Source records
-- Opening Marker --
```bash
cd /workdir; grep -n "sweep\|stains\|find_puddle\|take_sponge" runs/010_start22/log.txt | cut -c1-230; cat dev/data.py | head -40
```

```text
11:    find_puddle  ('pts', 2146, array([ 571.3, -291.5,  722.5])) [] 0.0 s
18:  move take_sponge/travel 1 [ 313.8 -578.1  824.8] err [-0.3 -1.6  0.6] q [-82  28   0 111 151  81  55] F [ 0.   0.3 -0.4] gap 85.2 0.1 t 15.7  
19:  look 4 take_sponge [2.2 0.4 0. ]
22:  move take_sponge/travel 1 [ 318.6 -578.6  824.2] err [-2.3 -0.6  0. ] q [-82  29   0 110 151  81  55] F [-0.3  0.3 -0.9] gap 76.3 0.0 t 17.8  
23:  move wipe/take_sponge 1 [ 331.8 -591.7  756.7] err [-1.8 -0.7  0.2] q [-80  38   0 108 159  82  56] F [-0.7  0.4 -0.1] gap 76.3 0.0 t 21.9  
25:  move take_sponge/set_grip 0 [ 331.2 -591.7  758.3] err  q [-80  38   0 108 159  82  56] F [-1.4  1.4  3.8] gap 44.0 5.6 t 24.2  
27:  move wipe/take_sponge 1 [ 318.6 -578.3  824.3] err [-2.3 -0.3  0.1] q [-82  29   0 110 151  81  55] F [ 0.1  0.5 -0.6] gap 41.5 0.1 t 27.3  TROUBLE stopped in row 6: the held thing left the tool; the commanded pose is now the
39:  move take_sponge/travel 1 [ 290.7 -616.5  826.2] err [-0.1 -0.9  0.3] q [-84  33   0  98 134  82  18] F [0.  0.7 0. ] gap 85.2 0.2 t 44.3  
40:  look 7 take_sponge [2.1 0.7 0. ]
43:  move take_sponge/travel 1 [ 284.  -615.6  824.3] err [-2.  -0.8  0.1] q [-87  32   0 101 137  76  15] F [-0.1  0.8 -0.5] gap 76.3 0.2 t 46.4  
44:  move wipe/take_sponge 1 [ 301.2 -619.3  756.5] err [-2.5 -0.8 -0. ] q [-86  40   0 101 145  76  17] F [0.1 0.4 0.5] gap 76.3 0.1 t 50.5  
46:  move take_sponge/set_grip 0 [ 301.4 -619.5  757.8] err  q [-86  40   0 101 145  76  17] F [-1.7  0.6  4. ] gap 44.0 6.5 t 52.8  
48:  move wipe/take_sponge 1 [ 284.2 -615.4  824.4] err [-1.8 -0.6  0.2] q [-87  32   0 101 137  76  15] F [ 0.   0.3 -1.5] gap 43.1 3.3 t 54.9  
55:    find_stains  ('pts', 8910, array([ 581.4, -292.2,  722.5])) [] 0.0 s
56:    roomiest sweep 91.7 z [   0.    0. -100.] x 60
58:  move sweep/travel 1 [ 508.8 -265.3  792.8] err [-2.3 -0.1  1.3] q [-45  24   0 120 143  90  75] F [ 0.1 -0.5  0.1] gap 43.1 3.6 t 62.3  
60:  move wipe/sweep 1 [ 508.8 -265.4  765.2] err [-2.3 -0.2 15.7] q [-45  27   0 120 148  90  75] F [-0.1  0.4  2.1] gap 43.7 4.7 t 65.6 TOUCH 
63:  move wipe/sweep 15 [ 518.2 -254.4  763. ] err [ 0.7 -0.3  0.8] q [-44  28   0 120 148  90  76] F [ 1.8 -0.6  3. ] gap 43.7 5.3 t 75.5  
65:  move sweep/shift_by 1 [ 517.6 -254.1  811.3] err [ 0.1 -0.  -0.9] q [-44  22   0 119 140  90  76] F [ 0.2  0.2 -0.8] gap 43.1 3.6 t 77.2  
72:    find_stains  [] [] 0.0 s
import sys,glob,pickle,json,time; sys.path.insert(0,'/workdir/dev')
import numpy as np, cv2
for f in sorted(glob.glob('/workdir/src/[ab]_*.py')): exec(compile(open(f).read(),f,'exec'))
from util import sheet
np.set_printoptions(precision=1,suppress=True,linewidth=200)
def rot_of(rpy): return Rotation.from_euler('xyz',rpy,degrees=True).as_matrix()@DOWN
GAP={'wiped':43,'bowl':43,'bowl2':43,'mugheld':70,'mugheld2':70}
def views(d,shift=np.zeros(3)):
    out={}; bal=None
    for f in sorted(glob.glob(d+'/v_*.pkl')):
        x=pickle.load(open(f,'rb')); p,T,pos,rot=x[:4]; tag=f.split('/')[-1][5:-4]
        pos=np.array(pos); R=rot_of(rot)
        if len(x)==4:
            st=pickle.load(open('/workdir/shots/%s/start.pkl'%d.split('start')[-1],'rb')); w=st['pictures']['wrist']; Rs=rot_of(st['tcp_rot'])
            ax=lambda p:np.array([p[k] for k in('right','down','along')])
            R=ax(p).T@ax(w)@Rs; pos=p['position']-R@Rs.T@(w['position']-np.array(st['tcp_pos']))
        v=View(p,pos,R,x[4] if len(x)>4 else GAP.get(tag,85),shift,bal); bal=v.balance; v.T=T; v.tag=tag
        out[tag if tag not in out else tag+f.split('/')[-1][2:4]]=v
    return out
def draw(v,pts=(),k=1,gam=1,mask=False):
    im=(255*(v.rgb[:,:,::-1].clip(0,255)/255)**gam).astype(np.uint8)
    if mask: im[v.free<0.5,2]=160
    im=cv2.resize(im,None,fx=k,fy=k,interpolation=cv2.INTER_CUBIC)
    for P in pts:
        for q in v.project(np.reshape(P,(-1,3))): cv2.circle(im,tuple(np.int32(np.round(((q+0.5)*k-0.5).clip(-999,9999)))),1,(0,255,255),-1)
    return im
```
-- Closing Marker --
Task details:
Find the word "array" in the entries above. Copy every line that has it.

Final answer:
11:    find_puddle  ('pts', 2146, array([ 571.3, -291.5,  722.5])) [] 0.0 s
55:    find_stains  ('pts', 8910, array([ 581.4, -292.2,  722.5])) [] 0.0 s
        pos=np.array(pos); R=rot_of(rot)
            ax=lambda p:np.array([p[k] for k in('right','down','along')])
            R=ax(p).T@ax(w)@Rs; pos=p['position']-R@Rs.T@(w['position']-np.array(st['tcp_pos']))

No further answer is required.